[Comment] Is Partial Complement Blockade Enough in Myasthenia Gravis?

The therapeutic landscape for generalized myasthenia gravis (gMG) has been transformed by a wave of molecular agents that target distinct immunologic pathways. Complement C5 inhibitors such as eculizumab, ravulizumab, and the subcutaneous peptide zilucoplan block terminal complement activation, directly preventing neuromuscular junction damage. Parallel advances in FcRn antagonism—efgartigimod, rozanolixizumab, and nipocalimab—accelerate the catabolism of pathogenic IgG, while inebilizumab’s anti‑CD19 activity depletes B‑cell precursors, offering a third mechanism of disease control. These approvals, spanning 2017 to 2025, have expanded options for patients unresponsive to conventional immunosuppression.

Phase 3 trials consistently report rapid, clinically meaningful improvements in MG‑ADL and QMG scores, with response rates ranging from 40% to 70% depending on the agent and patient subgroup. Safety profiles are generally favorable, yet the risk of serious infections—particularly meningococcal disease with complement blockade—remains a pivotal concern. Moreover, the durability of response varies; some patients sustain benefit after dose tapering, while others require continuous high‑intensity dosing. The field lacks robust biomarkers to predict which individuals will derive maximal benefit from a given pathway, complicating treatment sequencing and cost‑effectiveness analyses.

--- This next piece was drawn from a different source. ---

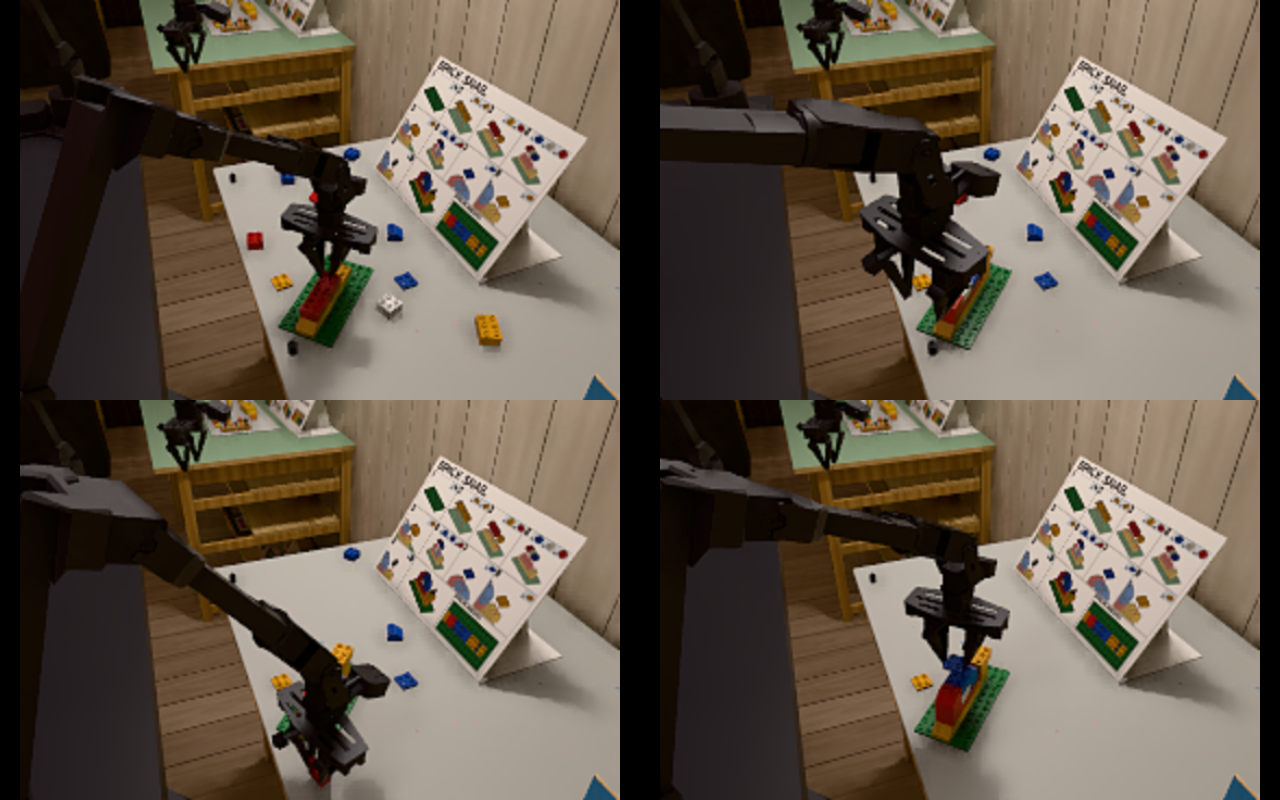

Looking ahead, the industry is investing in precision‑medicine approaches that combine pharmacodynamic monitoring with genetic and serologic markers to refine patient selection. Combination regimens that pair complement inhibition with FcRn antagonists are under early investigation, aiming to achieve deeper, more durable remission while potentially lowering individual drug exposure. For pharmaceutical companies, the expanding gMG market—projected to exceed $5 billion globally—offers substantial revenue opportunities, but success will hinge on demonstrating differentiated efficacy, safety, and real‑world value. Clinicians, insurers, and patients alike will benefit from clearer guidance on optimal therapy pathways, ultimately translating scientific advances into improved quality of life.